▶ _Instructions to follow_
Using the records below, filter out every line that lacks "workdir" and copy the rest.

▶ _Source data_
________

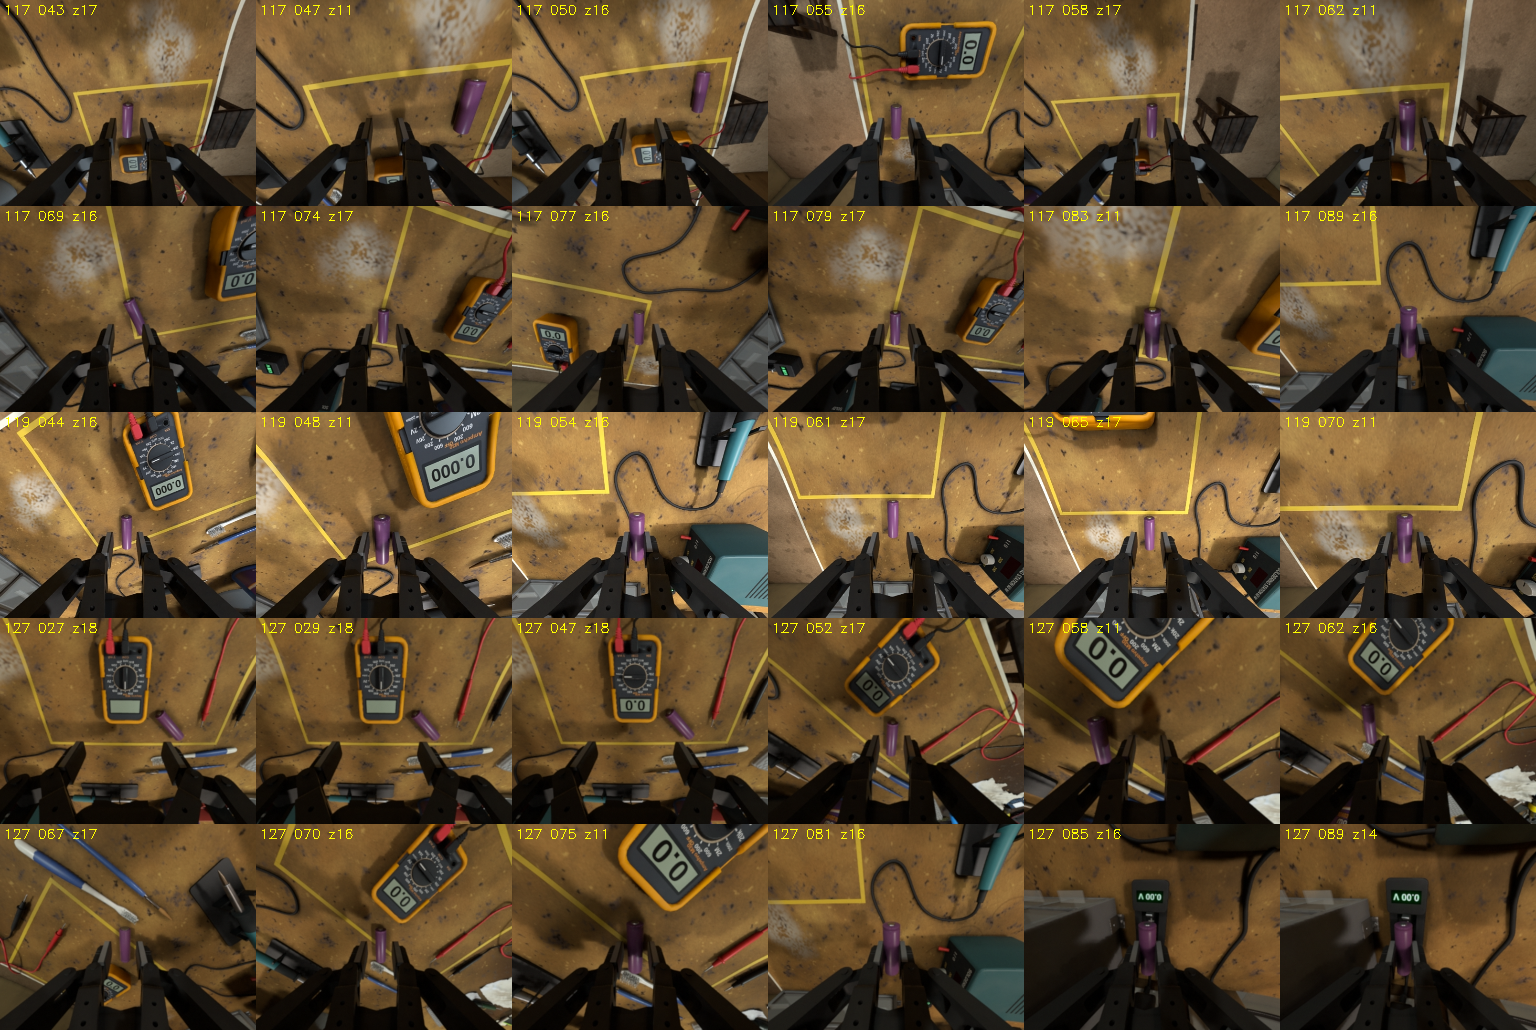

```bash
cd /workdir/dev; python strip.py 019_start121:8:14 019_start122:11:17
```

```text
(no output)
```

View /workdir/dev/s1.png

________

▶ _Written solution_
cd /workdir/dev; python strip.py 019_start121:8:14 019_start122:11:17
View /workdir/dev/s1.png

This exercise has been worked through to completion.